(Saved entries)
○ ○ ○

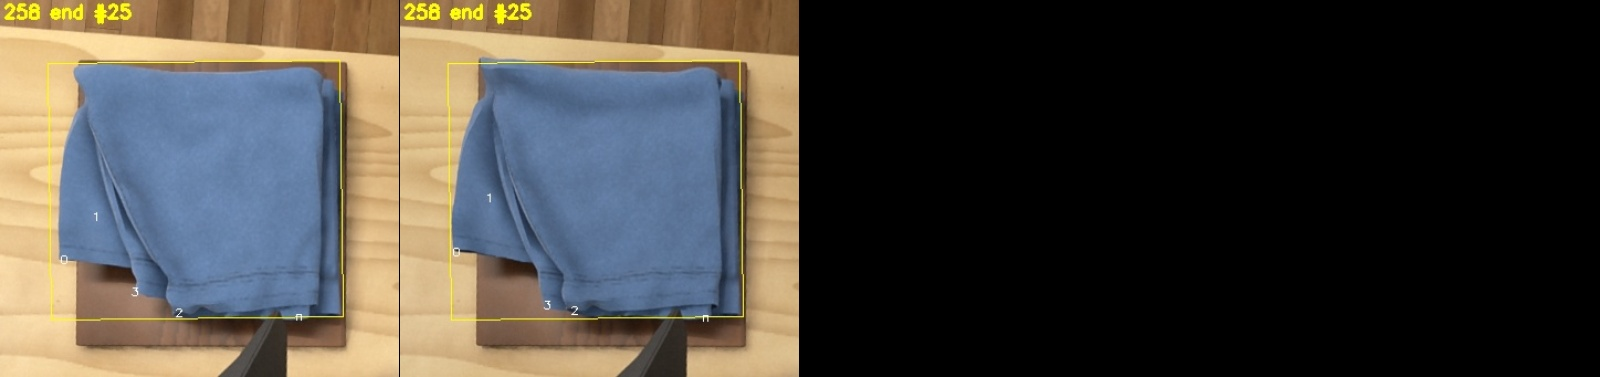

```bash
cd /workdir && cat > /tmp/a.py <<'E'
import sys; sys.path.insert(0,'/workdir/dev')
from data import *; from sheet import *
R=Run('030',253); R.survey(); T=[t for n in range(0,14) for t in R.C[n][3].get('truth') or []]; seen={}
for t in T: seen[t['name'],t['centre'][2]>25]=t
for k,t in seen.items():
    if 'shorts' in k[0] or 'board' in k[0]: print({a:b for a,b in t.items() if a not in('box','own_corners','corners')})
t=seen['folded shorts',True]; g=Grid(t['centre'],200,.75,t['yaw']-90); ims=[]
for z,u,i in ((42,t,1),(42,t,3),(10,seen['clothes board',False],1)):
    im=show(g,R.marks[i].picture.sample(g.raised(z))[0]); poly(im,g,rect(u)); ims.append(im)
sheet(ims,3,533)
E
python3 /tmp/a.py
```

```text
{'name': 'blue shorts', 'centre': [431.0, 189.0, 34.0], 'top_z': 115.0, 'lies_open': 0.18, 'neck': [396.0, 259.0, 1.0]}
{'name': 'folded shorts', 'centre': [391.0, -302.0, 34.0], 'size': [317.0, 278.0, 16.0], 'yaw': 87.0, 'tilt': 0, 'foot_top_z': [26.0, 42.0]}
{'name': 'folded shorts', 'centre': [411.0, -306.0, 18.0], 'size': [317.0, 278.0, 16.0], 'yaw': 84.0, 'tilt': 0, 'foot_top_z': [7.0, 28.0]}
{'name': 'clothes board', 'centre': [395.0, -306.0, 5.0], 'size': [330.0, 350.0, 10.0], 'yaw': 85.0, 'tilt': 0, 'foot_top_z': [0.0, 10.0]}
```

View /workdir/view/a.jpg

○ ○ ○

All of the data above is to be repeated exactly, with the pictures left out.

```bash
cd /workdir && cat > /tmp/a.py <<'E'
import sys; sys.path.insert(0,'/workdir/dev')
from data import *; from sheet import *
R=Run('030',253); R.survey(); T=[t for n in range(0,14) for t in R.C[n][3].get('truth') or []]; seen={}
for t in T: seen[t['name'],t['centre'][2]>25]=t
for k,t in seen.items():
    if 'shorts' in k[0] or 'board' in k[0]: print({a:b for a,b in t.items() if a not in('box','own_corners','corners')})
t=seen['folded shorts',True]; g=Grid(t['centre'],200,.75,t['yaw']-90); ims=[]
for z,u,i in ((42,t,1),(42,t,3),(10,seen['clothes board',False],1)):
    im=show(g,R.marks[i].picture.sample(g.raised(z))[0]); poly(im,g,rect(u)); ims.append(im)
sheet(ims,3,533)
E
python3 /tmp/a.py
```

```text
{'name': 'blue shorts', 'centre': [431.0, 189.0, 34.0], 'top_z': 115.0, 'lies_open': 0.18, 'neck': [396.0, 259.0, 1.0]}
{'name': 'folded shorts', 'centre': [391.0, -302.0, 34.0], 'size': [317.0, 278.0, 16.0], 'yaw': 87.0, 'tilt': 0, 'foot_top_z': [26.0, 42.0]}
{'name': 'folded shorts', 'centre': [411.0, -306.0, 18.0], 'size': [317.0, 278.0, 16.0], 'yaw': 84.0, 'tilt': 0, 'foot_top_z': [7.0, 28.0]}
{'name': 'clothes board', 'centre': [395.0, -306.0, 5.0], 'size': [330.0, 350.0, 10.0], 'yaw': 85.0, 'tilt': 0, 'foot_top_z': [0.0, 10.0]}
```

View /workdir/view/a.jpg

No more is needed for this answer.